I was recently involved in a great example of software complexity, technical debt, and refactoring, and I want to pass on the experience.
As part of a project some new requirements came in. I had been concerned that part of the system under development was a little complex, but not overly concerned, as it worked and had comprehensive automated tests.
But the new requirements changed that. They concerned a subsystem which took three inputs and processed them. The problem that the subsystem was trying to solve was roughly stated as follows:
We have an input stream which needs to be combined with two other input streams. But if some of the combining can’t take place because the input streams have gaps then we have to fill in the gaps from other sources. And then we can output the result.
If that seems a bit vague, it’s because it is: I hadn’t paid much attention to expressing the logic clearly.
The new requirement, meanwhile, was to add a fourth input. Since we were using a visual tool I can present the “as is” software design along with the “to be” that was the likely outcome of the requested changes:
The threatened “to be” state would have been excessively complex. Two things concerned me greatly. First was that I couldn’t keep all the “to be” logic in my head at one time, so didn’t have confidence that it was right. And second was that — as a guiding rule — software should be exactly as complex as the problem it attempts to address, and no more so… and that was not reflected here. My gut feeling was that the problem was simple, and adding one more input should have added linear complexity, but it felt like the complexity was growing exponentially. This was compounded by the fact that it was quite apparent there might soon be a fifth, sixth, or even seventh input.

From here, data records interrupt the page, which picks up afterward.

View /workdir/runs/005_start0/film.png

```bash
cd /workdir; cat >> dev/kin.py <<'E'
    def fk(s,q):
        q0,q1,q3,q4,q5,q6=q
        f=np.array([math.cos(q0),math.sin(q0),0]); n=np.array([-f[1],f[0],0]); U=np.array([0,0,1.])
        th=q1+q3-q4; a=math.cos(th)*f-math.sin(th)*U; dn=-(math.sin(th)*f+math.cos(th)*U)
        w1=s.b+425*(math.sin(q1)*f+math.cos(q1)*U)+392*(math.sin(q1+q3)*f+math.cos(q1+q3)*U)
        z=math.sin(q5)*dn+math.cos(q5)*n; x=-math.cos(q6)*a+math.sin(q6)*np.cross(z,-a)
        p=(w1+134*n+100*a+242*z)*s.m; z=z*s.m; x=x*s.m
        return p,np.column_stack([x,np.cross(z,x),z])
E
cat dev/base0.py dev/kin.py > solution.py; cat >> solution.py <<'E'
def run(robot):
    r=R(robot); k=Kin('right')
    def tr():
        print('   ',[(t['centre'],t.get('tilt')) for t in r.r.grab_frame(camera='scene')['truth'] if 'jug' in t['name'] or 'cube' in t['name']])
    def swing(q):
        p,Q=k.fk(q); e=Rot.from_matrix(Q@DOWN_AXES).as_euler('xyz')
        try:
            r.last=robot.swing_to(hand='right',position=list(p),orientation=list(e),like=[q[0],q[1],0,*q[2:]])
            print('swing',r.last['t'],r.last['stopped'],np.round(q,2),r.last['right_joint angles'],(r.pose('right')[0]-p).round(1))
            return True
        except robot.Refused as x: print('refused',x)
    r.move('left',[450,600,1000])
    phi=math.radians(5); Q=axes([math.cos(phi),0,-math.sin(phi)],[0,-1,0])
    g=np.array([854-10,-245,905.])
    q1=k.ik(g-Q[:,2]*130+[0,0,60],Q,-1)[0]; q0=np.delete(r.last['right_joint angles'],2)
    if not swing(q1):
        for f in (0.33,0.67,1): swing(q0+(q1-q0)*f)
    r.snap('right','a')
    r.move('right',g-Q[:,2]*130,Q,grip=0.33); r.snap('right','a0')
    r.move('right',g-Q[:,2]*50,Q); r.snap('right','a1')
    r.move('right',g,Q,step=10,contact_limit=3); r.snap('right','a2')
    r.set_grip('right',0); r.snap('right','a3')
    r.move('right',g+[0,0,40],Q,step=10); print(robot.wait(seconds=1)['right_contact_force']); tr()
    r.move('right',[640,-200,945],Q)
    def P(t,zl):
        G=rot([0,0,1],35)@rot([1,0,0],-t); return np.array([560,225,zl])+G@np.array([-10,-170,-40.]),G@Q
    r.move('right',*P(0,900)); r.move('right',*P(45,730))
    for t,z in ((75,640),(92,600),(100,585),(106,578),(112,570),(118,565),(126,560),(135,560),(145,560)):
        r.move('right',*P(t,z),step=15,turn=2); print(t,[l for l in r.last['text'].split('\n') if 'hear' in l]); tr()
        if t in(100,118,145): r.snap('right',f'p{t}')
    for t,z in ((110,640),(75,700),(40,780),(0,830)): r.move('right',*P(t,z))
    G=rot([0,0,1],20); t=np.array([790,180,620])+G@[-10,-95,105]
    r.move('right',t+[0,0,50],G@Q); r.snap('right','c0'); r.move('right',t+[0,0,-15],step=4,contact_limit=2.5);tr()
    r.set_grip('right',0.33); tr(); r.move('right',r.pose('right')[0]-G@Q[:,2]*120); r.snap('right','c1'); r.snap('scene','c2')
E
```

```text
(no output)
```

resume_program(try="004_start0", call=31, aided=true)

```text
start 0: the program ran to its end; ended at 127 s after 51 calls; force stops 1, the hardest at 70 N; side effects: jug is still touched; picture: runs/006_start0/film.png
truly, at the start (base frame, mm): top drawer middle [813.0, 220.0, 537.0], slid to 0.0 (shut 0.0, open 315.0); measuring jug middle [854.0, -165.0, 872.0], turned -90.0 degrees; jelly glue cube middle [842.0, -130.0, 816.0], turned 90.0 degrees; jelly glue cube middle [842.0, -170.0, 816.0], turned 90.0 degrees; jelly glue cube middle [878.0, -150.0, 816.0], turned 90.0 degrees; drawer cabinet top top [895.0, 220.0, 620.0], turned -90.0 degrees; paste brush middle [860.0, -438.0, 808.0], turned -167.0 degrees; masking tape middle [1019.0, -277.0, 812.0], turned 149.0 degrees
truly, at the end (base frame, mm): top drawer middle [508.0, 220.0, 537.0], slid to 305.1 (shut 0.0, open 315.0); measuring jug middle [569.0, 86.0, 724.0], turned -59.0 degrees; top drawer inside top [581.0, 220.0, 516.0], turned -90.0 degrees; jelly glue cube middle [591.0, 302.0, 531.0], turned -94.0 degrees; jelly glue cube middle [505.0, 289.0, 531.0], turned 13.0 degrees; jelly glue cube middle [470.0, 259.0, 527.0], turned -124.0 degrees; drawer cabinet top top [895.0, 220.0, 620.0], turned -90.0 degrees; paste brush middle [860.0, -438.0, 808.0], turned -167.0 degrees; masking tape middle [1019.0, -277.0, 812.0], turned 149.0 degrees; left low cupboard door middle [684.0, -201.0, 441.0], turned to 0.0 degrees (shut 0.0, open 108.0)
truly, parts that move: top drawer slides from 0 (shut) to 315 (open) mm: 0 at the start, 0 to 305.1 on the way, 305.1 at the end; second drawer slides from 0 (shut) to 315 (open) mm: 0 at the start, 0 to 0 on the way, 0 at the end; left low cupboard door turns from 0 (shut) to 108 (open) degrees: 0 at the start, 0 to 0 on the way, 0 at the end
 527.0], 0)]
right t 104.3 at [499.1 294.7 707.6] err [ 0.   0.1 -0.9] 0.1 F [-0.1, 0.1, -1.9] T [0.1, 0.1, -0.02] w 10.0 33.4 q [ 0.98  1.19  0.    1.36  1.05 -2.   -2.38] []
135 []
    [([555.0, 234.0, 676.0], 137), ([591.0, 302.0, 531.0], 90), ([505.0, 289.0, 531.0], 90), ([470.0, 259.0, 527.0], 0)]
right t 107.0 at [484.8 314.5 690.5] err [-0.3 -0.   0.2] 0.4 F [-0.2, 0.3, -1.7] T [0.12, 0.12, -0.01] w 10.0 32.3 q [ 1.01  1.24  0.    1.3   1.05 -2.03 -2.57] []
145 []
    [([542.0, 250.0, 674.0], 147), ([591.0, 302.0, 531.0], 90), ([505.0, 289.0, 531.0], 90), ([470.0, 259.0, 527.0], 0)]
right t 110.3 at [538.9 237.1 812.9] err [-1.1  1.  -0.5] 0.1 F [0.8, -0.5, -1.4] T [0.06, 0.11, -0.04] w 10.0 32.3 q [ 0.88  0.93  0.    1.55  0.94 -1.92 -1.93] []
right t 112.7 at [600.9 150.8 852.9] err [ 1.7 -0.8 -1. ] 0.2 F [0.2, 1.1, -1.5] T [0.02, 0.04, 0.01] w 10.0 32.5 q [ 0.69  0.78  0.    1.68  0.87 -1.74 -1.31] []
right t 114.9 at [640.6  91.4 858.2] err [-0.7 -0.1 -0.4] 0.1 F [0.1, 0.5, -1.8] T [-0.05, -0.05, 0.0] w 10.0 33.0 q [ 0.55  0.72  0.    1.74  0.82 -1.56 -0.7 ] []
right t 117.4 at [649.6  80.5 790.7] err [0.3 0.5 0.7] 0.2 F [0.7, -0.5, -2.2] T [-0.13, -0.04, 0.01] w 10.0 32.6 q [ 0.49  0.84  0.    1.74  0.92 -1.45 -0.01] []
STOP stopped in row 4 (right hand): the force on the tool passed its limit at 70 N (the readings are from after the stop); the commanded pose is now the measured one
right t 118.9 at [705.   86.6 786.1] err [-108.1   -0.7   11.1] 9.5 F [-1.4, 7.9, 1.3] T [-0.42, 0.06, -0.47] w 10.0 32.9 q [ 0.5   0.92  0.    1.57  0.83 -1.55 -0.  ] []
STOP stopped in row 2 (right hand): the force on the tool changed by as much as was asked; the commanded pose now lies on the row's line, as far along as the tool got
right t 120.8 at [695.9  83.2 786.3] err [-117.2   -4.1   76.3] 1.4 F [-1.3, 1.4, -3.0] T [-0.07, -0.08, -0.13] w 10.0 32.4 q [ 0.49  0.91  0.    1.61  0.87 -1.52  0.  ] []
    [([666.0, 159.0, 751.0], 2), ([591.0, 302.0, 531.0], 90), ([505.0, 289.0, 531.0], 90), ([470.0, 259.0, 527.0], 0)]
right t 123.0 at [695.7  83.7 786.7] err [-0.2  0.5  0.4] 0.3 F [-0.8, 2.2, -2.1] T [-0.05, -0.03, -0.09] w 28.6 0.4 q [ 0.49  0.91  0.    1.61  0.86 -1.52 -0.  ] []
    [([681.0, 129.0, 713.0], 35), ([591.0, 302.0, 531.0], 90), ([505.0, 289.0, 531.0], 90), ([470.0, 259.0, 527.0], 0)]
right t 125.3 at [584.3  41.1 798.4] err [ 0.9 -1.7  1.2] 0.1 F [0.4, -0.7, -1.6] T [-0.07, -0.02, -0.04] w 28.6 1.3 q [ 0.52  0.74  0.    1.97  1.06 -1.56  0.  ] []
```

The solution was to take a step back, express the logic of the problem clearly, and redesign the subsystem to reflect that. The problem, once clarified, became this:
We have a number of input streams which are merged. For each missing element of the merged stream we take action to fill it in. And then we output the result.
The refactored “as is” and the eventual “to be” logic became much simpler:
I hope you agree with me that the new flow is much clearer, and additional inputs add only linear complexity.
In terms of software development the sequence of steps was: (1) Make sure all the tests pass, (2) refactor the subsystem to reflect the new logic, (3) make sure all the tests still pass, (4) add the fourth input with appropriate tests.
For me this experience demonstrates a few things:
- If software internals aren’t continually kept clean and of good quality then complexity increases excessively and progress slows accordingly. Or to put it another way, technical debt is very well named: the longer you neglect the debt the more interest you pay.
- “Software should be exactly as complex as the problem it’s addressing” is a very good driver for reducing complexity.
- Automated tests save the day again! The refactoring above would have been quite daunting and unreliable without them. But instead the worst thing about the operation was that it was a little time-consuming. It was not risky, it was not stressful, and it was not really that difficult.
- Visual software development tools sure do expose messy software design for what it is.
Could you please expand point #4 (visual software…)? TIA
Hi Carlo. Yes, that point #4 is worth some more clarity…
The software was being developed with a visual tool, in which the data flowed through various steps, laid out on a canvas, and joined by connecting arrows. Thus the tool presented a visual representation of the logical flow. My drawings above give an example of what the tool showed — and thus what the logic was — in each scenario.
However, messing thinking leads to messy software design. And the messy software design in the first version was quite apparent just from looking at the logic laid out on the canvas. That’s what point #4 is saying.
I’m not making any kind of comparison with non-visual tools, BTW.